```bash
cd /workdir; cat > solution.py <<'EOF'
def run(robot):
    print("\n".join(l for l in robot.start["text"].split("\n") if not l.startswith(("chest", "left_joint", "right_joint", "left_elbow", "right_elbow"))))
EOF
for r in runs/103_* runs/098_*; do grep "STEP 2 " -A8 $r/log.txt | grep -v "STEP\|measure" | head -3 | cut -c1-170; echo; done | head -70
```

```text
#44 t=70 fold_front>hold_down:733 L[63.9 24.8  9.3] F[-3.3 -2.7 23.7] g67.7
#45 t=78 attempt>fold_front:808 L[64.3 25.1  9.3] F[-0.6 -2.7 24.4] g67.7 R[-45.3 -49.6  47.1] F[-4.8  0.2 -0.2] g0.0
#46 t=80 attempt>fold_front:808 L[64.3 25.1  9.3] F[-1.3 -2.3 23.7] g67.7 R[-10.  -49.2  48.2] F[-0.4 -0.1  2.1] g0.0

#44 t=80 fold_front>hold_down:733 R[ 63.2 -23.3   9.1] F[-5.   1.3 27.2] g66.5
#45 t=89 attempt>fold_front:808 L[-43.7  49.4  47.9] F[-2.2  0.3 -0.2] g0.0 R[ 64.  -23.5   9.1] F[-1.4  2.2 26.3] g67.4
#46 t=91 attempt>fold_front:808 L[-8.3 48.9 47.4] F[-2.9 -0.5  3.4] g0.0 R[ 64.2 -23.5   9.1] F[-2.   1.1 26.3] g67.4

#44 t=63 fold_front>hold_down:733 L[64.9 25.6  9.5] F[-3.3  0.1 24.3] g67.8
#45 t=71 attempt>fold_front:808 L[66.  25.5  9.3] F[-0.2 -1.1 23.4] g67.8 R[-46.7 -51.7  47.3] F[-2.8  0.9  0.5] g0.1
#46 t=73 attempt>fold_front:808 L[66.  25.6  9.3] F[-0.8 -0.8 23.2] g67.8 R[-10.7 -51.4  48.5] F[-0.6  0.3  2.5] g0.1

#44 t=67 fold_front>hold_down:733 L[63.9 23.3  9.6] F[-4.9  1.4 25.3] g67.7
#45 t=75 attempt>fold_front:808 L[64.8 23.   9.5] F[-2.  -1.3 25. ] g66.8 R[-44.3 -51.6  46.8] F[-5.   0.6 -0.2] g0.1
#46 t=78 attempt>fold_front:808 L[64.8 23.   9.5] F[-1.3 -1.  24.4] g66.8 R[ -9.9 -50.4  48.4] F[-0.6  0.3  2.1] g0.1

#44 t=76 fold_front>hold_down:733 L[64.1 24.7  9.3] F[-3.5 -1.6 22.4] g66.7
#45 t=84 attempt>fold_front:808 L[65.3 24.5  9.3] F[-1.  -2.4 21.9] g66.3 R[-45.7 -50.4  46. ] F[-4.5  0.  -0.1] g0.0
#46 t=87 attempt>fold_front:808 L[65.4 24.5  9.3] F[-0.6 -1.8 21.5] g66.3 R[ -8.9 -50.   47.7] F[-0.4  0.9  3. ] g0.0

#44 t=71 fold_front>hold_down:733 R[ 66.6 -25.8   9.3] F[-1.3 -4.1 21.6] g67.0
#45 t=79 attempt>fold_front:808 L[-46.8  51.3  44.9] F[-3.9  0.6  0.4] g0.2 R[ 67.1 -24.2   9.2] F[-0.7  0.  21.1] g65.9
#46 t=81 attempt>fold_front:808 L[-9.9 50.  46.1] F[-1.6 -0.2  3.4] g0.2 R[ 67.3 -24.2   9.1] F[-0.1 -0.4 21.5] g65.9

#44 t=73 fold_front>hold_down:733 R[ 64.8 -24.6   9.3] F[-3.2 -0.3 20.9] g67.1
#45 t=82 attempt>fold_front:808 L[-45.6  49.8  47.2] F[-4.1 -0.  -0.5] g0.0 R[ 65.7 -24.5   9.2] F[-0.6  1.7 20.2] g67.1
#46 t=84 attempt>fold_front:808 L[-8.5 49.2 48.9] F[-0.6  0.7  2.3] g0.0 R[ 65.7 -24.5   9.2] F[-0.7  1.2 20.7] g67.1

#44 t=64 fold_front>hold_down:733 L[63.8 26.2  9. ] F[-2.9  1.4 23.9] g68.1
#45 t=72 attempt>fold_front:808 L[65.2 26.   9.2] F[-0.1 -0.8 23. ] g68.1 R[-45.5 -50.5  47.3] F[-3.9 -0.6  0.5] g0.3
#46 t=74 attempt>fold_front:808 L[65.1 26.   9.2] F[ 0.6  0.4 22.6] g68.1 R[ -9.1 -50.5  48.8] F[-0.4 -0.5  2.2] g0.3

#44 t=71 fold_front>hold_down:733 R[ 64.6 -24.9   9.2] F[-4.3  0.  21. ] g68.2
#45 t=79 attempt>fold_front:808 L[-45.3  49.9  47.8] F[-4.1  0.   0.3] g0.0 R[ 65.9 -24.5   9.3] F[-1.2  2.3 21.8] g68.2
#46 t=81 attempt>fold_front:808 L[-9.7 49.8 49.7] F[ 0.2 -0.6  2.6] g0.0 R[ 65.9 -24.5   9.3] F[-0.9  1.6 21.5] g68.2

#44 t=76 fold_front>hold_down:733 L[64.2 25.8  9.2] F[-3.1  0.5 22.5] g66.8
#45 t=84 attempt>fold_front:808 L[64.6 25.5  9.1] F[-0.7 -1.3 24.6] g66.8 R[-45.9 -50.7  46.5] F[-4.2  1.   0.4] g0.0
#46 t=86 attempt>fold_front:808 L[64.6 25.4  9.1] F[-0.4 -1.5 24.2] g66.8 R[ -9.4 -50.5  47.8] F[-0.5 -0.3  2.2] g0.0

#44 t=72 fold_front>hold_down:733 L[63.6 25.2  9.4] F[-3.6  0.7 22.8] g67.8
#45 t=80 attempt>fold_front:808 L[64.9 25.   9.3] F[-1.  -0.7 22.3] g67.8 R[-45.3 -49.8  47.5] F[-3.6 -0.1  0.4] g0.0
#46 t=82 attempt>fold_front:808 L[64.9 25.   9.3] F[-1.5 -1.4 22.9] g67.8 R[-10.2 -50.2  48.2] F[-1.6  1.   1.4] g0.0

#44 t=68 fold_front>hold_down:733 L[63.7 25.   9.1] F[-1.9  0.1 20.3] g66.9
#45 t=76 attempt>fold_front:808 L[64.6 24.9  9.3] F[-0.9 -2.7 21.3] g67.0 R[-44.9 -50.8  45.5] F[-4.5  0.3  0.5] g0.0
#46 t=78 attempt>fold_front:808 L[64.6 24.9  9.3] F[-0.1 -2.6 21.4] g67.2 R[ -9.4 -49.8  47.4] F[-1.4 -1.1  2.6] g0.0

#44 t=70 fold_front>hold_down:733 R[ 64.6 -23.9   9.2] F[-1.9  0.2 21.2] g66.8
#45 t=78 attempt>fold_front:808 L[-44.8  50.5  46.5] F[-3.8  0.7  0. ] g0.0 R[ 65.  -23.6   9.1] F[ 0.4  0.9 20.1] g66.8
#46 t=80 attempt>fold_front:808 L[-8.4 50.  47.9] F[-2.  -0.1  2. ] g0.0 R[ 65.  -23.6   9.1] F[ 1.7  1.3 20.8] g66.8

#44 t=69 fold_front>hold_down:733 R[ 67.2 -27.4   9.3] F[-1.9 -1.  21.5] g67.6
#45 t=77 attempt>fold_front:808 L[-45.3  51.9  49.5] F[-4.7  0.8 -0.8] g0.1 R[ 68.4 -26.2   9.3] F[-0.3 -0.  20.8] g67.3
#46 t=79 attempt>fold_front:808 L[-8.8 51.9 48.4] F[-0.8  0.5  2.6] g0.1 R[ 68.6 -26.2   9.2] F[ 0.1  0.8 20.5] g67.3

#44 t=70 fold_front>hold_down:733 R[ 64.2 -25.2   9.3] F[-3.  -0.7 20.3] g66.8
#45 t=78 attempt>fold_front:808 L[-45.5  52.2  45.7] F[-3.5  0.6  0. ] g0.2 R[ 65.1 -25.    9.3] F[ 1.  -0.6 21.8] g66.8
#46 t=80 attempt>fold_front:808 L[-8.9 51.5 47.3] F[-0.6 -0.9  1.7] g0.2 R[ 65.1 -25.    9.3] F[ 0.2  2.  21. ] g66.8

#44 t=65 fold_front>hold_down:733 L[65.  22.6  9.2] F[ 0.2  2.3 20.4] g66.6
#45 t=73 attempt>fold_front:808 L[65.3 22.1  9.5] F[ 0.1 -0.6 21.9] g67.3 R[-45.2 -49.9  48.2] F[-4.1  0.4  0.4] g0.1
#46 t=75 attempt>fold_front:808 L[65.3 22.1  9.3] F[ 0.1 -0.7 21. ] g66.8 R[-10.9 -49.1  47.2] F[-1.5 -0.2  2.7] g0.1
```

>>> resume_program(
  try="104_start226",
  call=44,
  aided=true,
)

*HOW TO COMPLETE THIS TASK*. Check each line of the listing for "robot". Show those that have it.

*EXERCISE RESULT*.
def run(robot):
    print("\n".join(l for l in robot.start["text"].split("\n") if not l.startswith(("chest", "left_joint", "right_joint", "left_elbow", "right_elbow"))))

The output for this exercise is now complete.